I – A LEI 4.380/64 E OS PLANOS A, B E C.

Discute-se aqui a questão da prestação da casa própria diante dos diversos planos e entendimentos firmados a partir da criação do extinto BNH, em agosto de 1964.

O primeiro diploma legal a ser considerado é a Lei 4.380, de 21/08/64. Segundo o seu art. 5º, caput, os contratos de vendas ou construção de habitações para pagamento a prazo poderão prever o reajustamento das prestações mensais de amortização e juros, com a consequente correção do valor monetário da dívida, toda vez que o salário mínimo legal for alterado. O reajustamento deveria ser baseado no índice geral de preços mensalmente apurado ou adotado pelo Conselho Nacional de Economia, que refletisse adequadamente as variações do poder aquisitivo da moeda nacional (§ 1º), devendo entrar em vigor após 60 (sessenta) dias da data da vigência do salário mínimo (§ 3º), constando obrigatoriamente do contrato a relação original entre a prestação mensal de amortização e juros e o salário mínimo em vigor na data do contrato (§ 4º).

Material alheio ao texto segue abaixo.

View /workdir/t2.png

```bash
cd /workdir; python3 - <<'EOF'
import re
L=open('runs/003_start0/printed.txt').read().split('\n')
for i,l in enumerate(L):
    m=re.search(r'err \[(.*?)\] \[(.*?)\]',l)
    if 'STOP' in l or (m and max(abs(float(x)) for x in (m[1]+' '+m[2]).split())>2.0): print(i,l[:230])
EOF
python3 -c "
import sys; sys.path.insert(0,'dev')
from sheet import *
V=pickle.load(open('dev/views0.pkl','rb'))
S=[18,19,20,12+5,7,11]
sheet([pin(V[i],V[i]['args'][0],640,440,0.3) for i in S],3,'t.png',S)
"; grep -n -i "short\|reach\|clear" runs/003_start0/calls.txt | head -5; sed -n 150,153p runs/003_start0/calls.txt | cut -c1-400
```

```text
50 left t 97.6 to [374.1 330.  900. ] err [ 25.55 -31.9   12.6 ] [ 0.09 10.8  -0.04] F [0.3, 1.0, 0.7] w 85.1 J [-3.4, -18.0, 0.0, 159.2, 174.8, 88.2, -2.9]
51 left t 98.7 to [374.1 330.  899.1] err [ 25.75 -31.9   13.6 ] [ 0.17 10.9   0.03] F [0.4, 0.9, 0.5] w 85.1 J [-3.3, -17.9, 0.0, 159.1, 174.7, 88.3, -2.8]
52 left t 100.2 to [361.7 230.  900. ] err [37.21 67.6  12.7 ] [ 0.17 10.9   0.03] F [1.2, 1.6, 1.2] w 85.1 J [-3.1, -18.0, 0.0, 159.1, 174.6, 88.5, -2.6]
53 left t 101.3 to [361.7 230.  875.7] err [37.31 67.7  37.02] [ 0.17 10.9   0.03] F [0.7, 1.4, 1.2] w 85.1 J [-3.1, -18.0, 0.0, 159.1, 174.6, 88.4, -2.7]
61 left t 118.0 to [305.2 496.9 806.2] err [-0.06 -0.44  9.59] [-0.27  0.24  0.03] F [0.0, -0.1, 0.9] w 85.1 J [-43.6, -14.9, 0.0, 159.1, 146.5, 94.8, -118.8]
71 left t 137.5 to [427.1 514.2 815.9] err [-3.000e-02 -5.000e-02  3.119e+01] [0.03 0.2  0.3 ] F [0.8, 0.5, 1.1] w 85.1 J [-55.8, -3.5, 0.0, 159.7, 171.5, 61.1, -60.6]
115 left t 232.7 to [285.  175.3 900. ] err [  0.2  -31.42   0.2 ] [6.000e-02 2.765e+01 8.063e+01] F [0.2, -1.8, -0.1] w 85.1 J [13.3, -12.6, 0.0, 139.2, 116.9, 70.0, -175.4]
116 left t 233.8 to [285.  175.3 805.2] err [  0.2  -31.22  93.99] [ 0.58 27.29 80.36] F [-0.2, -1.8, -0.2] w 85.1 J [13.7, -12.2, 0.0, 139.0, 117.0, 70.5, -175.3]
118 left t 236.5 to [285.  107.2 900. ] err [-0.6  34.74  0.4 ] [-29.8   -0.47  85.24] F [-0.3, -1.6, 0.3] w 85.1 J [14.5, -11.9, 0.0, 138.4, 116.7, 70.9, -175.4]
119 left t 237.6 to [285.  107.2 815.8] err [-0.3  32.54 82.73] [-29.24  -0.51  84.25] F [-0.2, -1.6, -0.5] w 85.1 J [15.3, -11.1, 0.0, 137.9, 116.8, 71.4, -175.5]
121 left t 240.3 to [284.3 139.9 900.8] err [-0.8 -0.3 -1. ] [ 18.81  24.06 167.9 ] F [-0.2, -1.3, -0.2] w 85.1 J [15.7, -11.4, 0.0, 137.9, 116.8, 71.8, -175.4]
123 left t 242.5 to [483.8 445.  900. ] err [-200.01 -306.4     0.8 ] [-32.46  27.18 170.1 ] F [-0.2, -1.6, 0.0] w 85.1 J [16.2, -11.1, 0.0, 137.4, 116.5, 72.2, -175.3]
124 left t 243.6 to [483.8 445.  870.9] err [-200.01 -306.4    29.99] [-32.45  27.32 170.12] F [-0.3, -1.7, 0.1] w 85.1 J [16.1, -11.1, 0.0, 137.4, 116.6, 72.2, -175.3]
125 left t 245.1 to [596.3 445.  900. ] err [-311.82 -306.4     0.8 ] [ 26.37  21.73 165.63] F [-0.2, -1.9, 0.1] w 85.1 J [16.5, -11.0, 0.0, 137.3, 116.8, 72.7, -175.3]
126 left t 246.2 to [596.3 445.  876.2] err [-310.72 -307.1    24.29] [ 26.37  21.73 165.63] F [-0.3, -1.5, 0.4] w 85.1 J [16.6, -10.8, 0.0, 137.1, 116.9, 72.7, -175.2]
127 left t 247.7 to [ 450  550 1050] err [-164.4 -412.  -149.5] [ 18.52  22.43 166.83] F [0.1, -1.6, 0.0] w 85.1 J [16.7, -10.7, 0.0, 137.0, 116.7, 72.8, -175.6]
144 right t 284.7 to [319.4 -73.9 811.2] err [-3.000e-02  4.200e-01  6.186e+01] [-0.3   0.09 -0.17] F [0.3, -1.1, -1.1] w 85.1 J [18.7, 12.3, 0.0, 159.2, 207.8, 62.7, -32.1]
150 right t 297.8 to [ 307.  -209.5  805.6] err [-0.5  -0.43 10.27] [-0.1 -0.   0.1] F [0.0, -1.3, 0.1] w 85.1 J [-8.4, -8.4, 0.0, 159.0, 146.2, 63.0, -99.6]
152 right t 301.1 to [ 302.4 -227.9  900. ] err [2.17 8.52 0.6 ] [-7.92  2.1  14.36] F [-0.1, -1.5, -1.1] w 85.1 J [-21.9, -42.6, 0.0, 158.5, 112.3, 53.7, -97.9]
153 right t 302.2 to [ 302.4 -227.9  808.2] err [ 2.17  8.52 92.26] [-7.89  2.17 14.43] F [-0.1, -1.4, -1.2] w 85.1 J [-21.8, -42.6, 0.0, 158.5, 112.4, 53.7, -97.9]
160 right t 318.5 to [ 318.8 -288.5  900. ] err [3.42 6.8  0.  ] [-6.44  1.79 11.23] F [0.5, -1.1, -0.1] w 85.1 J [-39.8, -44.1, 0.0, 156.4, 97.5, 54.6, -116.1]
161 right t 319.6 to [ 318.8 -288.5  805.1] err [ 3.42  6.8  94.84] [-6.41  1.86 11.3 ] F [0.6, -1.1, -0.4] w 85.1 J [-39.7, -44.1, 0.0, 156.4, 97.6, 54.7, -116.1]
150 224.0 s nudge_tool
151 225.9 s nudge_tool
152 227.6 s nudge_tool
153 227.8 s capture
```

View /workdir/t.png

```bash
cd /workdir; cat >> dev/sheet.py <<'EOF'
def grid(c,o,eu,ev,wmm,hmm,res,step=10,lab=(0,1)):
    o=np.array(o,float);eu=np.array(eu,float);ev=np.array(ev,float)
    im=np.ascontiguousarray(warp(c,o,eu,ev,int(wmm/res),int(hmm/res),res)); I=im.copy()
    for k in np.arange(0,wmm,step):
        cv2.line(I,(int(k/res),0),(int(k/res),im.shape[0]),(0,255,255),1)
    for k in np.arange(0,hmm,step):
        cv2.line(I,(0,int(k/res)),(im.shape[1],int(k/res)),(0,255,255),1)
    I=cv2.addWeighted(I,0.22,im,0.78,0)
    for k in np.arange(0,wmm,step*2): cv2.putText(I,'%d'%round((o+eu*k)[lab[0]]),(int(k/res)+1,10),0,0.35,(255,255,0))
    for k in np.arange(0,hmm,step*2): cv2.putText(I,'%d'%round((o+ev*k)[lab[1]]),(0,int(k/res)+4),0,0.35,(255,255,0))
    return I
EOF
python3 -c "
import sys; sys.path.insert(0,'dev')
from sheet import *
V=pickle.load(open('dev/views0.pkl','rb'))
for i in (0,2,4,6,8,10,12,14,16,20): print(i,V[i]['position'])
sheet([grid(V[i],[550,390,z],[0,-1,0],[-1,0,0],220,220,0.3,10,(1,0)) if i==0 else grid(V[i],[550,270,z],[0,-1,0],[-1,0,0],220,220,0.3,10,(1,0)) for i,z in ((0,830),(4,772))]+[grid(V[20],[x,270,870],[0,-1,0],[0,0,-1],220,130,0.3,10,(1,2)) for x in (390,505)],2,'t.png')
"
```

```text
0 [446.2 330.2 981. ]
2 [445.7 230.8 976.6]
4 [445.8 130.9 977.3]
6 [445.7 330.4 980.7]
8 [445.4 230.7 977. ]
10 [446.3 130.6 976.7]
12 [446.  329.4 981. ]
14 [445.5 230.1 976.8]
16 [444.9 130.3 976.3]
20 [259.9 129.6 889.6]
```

A Lei 4.380 criou o BNH, herdeiro da antiga Fundação da Casa Popular, que surgiu dentro de uma concepção moderna e tecnocrática para resolver o problema da casa própria, um dos postulados do chamado Governo instituído no Brasil em 31 de março daquele ano de 1964.

O FGTS, criado em 1966, foi o fundamental manancial de recursos para a construção desse modelo formidável que revolucionou no Brasil a aquisição da casa própria.

Para sustentar o esquema de captação e distribuição dos recursos do Sistema Financeiro, adotou-se, primeiramente, o sistema da correção monetária. Foram oferecidos aos compradores três possibilidades (Planos A  e C com prestação reajustada de acordo com o aumento do salário-mínimo anual) e Plano B (prestação reajustada de acordo com os indices trimestrais de correção monetária  da Fundação Getúlio Vargas, baseada na alta de preços por atacado). 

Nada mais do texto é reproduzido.